I tell God, at those times, "Well, of course YOU Love me, because You ARE Love! So, YOU don't have a CHOICE! You can't BE or DO anything ELSE and still be YOU! People have a CHOICE, though, and whenever I let them in my life, I ALWAYS REGRET IT! Once they come into my private life they carelessly CRAP ALL OVER IT, ADDING to my GRIEF. You've Called me to Love them, and I DO TRY to show them YOUR Love, because that's all I have IN me to show them. I'm relationally bankrupt, myself, at this point, due to far too many withdrawals by people and almost no deposits, as far as human love goes. I TRY REALLY HARD! But, actually, I'm to the point now in life that I CAN'T STAND HUMAN BEINGS! I don't even know how YOU stand human beings, God! You're Love, so YOU HAVE TO, I guess." 

All this struggle, conflict, anger, and heartache, which I deal with daily, to some degree, directly stems from those critical relationships with my parents, which were my first exposure to other human beings and what that was like. They taught me, by example, what family, relationships, and human beings in general were all about, and it wasn't a pretty picture. Childhood is when these concepts are first developed, then becoming mindsets that are with us for our lifetime. Counselors basically can only try to help us deal with them. Things this deeply ingrained are rarely if ever completely eradicated from the person who has been experiencing them. These are in fact sometimes referred to as being SOUL WOUNDS.

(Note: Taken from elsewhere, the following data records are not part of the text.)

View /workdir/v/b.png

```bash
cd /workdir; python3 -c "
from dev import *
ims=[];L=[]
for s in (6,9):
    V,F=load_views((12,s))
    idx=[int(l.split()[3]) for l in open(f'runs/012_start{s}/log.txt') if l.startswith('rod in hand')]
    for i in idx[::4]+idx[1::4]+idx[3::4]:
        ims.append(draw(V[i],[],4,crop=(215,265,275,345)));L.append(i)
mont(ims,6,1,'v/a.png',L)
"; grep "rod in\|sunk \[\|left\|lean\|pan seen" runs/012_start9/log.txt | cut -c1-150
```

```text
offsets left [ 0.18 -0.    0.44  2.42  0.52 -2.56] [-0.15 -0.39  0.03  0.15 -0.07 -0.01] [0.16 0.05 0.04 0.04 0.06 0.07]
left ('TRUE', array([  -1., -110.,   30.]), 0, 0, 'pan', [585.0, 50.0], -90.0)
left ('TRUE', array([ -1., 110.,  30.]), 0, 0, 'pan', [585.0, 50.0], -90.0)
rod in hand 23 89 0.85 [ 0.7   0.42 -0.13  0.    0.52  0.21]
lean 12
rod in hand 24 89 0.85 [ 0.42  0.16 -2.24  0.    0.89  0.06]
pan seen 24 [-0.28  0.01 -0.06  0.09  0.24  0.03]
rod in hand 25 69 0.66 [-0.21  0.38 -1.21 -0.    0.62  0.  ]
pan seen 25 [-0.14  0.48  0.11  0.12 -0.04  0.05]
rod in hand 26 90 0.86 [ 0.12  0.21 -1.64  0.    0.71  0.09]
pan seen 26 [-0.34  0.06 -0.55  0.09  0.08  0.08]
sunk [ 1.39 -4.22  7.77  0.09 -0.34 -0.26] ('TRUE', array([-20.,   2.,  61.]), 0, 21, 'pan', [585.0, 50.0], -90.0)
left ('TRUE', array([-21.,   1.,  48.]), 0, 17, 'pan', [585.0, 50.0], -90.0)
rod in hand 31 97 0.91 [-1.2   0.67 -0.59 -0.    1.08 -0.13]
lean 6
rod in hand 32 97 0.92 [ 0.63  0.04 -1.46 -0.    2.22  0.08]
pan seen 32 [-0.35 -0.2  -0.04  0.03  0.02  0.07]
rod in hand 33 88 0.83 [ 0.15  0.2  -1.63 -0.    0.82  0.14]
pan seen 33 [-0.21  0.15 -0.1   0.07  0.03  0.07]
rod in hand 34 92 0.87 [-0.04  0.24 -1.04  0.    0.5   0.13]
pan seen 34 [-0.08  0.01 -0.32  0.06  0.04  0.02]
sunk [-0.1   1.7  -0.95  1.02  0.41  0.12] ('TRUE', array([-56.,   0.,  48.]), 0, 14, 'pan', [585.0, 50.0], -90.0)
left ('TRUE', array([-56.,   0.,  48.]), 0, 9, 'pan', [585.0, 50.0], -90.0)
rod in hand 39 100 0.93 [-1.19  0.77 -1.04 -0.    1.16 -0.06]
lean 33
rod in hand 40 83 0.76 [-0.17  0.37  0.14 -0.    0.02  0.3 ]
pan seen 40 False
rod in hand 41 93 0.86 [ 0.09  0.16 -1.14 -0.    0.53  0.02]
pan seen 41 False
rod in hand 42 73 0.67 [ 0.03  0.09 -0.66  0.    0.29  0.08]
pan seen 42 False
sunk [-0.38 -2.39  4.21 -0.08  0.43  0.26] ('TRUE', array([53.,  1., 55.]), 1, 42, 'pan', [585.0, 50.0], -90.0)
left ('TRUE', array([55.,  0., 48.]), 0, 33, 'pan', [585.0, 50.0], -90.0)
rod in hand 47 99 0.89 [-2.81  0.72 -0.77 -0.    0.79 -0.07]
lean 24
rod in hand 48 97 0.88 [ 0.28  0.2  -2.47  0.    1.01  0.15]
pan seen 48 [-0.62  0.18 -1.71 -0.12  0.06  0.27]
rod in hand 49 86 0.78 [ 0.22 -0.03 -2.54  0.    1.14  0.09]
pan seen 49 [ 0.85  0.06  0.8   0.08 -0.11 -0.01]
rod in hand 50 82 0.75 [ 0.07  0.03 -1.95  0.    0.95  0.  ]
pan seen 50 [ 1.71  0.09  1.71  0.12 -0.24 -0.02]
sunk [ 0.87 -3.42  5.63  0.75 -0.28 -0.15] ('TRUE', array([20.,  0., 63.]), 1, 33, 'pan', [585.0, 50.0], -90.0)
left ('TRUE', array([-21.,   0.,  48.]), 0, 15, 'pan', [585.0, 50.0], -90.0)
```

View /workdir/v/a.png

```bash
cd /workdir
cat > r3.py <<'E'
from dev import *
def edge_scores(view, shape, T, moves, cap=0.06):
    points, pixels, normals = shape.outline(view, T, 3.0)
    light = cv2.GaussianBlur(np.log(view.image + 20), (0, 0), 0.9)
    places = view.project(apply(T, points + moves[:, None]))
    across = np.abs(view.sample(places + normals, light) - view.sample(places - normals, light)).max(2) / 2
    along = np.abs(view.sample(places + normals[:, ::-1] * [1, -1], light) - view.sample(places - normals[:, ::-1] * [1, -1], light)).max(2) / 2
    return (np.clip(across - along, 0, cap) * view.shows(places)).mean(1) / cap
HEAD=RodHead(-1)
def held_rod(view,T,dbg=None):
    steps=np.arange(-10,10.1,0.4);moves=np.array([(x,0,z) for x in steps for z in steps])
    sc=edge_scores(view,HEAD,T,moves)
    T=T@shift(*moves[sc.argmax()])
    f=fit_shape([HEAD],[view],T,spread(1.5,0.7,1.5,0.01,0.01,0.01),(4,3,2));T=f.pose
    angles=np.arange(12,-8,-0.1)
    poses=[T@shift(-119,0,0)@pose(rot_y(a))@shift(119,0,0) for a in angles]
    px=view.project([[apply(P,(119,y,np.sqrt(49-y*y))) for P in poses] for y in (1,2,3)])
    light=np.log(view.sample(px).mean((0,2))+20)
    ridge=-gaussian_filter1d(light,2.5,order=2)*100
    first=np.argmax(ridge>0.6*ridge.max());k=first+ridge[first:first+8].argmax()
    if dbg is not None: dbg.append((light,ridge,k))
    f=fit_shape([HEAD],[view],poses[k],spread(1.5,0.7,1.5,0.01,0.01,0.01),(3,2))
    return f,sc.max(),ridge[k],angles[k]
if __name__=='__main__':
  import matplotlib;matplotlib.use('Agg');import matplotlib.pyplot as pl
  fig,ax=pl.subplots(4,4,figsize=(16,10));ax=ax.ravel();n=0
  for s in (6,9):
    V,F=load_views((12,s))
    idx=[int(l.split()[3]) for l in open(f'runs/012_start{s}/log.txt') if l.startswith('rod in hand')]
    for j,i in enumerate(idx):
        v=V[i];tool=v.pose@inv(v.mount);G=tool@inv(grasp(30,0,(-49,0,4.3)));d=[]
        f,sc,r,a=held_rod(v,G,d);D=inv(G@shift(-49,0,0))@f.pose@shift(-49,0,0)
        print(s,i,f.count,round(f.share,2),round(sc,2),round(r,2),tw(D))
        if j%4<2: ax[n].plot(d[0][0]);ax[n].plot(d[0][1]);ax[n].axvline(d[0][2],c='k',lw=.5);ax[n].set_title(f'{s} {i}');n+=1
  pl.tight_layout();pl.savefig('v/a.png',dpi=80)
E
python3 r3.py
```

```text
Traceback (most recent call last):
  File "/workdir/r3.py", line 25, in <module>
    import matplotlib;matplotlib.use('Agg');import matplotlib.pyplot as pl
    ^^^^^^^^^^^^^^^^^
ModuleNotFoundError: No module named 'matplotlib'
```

The first time (of the two) that I was raped, at age 21, by a stranger, I called my mother, sobbing, to tell her, and her response to me was simply "I have to go. My blueberry muffins are in the oven and I don't want them to burn." That was all she had to say to me about it. Ever. When I found myself pregnant, and all alone in Mississippi, having just lost both my jobs there, also, due to my extreme Morning Sickness, I called my mother. She told me over the phone to get an abortion, because I was "always bringing shame on the family", then she hung up on me. Later, when my son was about to be born, in Nebraska, she initially refused to even fly out to meet her first grandchild, saying to me angrily that she was too young for me to have gone and made her into a grandmother (she was 50). She did finally come, but by then the underlying rejection--- of me, not the baby--- had been brought into the situation, to always be a prominent part of my memories as a first time mom.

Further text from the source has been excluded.